For simplicity, this example uses off-the-shelf java* commands to compile a jar, but most extension projects will use a build tool like Gradle or Maven to generate the appropriate jar file(s). Examples of extension projects that use Gradle and Maven build tools are the WireMock JWT extension and the WireMock GraphQL extension. Once you have your jar file, place it in an extensions directory inside your .wiremock directory. Now start up the Runner in serve mode and make some requests to your services.
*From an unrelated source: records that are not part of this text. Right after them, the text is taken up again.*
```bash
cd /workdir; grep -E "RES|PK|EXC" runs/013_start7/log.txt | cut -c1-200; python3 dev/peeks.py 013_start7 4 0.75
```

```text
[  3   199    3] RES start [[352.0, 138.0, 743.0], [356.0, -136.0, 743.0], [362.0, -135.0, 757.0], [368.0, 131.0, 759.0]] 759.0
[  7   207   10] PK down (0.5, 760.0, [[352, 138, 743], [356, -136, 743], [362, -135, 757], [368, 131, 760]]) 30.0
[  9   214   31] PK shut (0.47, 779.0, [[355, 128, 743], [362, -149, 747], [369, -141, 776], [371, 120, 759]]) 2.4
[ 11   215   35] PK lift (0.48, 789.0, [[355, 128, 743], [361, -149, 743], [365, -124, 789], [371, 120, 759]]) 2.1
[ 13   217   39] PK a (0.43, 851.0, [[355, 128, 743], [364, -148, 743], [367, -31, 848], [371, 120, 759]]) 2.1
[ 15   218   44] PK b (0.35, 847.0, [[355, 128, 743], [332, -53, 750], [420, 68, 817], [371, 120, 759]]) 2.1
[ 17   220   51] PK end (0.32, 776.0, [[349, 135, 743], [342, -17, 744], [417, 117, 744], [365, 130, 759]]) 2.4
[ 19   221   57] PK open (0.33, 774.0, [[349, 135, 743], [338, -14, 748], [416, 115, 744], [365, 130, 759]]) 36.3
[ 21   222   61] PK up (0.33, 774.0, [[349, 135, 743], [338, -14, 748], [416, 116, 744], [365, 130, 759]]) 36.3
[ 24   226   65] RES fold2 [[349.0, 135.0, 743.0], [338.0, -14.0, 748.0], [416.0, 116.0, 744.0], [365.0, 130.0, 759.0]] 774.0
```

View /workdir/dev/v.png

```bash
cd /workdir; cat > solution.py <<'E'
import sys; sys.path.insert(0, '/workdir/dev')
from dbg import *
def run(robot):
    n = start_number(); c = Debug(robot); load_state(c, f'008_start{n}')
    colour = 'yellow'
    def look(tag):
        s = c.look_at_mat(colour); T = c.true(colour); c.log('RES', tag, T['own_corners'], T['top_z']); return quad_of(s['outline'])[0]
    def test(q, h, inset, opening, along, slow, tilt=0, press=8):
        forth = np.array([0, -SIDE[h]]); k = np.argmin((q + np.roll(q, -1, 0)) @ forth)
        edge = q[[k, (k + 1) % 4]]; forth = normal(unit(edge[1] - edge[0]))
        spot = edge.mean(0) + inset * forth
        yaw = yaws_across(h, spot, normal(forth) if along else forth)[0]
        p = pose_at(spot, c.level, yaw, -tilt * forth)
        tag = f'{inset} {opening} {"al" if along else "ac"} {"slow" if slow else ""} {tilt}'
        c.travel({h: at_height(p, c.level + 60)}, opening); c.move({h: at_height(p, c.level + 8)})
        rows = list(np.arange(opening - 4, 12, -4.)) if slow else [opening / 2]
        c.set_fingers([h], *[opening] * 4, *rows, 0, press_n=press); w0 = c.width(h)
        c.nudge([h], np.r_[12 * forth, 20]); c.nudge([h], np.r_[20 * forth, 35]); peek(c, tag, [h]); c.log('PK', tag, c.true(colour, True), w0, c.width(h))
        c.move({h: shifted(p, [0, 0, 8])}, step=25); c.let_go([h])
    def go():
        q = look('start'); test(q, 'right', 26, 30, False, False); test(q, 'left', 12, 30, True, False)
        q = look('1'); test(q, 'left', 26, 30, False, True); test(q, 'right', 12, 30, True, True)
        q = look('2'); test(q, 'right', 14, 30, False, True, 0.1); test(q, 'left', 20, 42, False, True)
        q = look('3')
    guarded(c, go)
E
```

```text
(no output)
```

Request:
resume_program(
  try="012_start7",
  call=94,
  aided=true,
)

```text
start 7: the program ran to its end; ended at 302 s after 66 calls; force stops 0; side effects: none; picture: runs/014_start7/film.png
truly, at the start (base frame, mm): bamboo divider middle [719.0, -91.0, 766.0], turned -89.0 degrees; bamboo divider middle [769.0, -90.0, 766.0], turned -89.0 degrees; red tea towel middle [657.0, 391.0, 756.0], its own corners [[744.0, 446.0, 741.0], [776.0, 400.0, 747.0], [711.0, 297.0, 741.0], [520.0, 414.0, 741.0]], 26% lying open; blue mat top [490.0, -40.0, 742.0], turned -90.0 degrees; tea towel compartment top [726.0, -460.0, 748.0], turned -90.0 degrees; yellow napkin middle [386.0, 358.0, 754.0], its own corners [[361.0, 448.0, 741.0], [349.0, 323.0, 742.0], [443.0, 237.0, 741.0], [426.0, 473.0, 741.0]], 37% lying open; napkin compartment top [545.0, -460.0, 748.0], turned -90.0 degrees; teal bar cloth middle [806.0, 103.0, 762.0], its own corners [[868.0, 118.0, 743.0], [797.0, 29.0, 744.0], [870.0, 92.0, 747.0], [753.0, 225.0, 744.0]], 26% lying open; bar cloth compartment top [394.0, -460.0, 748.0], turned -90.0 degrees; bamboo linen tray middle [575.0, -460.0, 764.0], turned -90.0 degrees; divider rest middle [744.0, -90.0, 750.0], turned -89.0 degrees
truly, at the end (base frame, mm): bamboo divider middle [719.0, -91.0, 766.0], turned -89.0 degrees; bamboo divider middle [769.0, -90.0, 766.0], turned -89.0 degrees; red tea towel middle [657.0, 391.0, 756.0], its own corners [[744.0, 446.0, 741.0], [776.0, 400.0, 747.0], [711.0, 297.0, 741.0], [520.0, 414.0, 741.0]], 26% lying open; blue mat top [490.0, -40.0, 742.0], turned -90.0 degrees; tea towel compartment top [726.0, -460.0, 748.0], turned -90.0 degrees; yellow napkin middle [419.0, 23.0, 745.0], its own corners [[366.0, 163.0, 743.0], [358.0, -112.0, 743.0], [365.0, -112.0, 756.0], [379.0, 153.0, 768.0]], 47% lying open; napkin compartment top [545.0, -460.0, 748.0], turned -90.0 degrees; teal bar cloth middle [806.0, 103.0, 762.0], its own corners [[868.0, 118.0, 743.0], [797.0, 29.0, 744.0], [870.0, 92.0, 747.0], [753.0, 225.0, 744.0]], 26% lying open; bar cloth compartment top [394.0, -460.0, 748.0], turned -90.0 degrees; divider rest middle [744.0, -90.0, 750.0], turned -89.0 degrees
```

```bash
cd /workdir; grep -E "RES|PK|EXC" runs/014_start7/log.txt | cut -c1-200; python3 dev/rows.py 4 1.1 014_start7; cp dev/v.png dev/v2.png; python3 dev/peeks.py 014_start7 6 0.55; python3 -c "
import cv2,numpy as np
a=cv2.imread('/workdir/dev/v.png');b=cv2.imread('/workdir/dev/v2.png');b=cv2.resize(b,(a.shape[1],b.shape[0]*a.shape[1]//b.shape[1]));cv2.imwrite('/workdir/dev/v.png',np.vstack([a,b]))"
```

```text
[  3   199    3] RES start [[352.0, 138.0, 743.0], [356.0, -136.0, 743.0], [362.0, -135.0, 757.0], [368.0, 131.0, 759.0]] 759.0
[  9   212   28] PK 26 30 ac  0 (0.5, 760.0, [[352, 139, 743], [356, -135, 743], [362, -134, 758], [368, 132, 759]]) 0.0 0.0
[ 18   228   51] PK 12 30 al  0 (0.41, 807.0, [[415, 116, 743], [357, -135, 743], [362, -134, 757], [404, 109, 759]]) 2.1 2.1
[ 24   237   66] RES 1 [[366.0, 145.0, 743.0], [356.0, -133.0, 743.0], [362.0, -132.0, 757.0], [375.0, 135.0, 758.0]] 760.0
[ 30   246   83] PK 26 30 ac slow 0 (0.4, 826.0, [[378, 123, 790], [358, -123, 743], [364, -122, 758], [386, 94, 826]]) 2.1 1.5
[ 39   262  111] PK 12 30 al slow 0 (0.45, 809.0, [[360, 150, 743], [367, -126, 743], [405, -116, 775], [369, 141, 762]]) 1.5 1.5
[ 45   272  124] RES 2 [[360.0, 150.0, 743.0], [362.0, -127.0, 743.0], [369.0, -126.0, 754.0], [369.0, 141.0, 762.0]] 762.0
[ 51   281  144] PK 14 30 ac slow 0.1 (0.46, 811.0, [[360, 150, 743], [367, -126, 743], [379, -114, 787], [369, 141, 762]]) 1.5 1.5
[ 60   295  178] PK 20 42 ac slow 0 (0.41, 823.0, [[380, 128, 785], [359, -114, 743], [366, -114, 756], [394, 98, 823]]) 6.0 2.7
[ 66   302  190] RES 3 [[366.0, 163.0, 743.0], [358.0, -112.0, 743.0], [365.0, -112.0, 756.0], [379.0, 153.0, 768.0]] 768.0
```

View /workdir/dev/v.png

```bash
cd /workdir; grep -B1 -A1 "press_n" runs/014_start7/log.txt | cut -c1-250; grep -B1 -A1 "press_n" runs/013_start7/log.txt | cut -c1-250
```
Each service should now expose a custom admin API endpoint at GET /__admin/request-count that returns the number of requests that service has received.
curl http://localhost:8080/things/1
curl http://localhost:8080/things/2
curl http://localhost:8080/things/3

curl http://localhost:8080/__admin/request-count
3

Classpath isolation

Note that extension classes are loaded in an isolated fashion, meaning they do not have access to any classes not explicitly supplied in the extensions directory, with the exception of the WireMock core classes. Thus, if your extensions depend on Jackson for example, the appropriate Jackson jars must be supplied in the extensions directory. If WireMock core classes are supplied in the extensions directory, these will be ignored in favour of the WireMock core classes supplied by the Runner.